Input: arr[][] = { { 4, 0 }, { -3, 0 }, { 5, 1 }, { 3, -1 },{ 2, 3 }, { 1, 4 } } and Q[] = {-6, 3, 100} 
Output: 
-29 
-9 
-300 
Explanation: 
The minimum value for x = -6 from the given set of lines is -29. 
The minimum value for x = 3 from the given set of lines is -9. 
The minimum value for x = -100 from the given set of lines is -300. 

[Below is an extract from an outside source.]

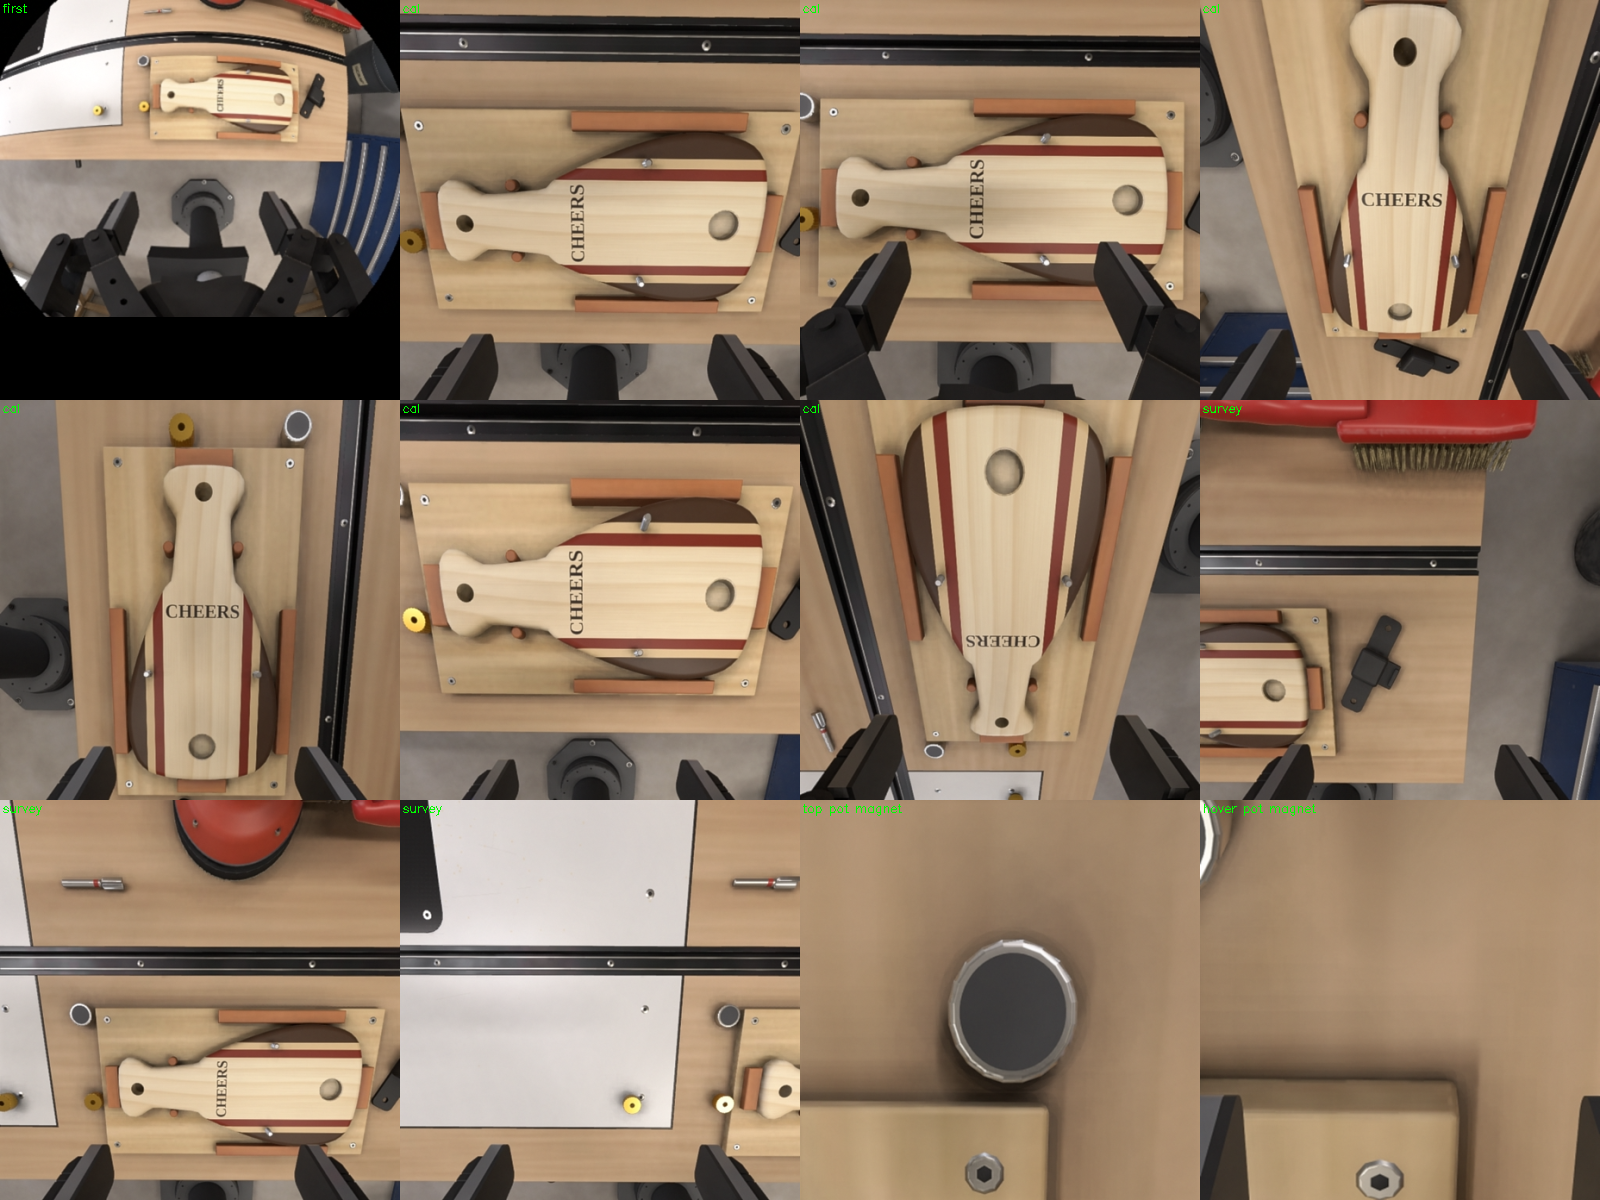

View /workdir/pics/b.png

Naive Approach: The naive approach is to find the y-coordinates for each line and the minimum of all the y-coordinates will give the minimum y-coordinate value. Repeating the above for all the queries gives the time complexity of O(N*Q).
Efficient Approach:
Observations
 

 

  1. L1 an L2 are two lines and they intersect at (x1, y1), if L1 is lower than before x = x1 then L2 will be lower than L1 after x = x1. This implies that the lines gives lower value for some continuous ranges.
  2. L4 is the line which is parallel to x axis, which is constant as y = c4 and never gives minimum corresponding to all the lines.
  3. Therefore, the line with higher slopes give minimum value at lower x-coordinates and maximum value at higher x-coordinates. For Examples if slope(L1) > slope(L2) and they intersect at (x1, y1) then for x < x1 line L1 gives minimum value and for x > x1 line L2 gives minimum value.
  4. For lines L1, L2 and L3, if slope(L1) > slope(L2) > slope(L3) and if intersection point of L1 and L3 is below than L1 and L2, then we can neglect the line L2 as it cannot gives minimum value for any x-coordinates.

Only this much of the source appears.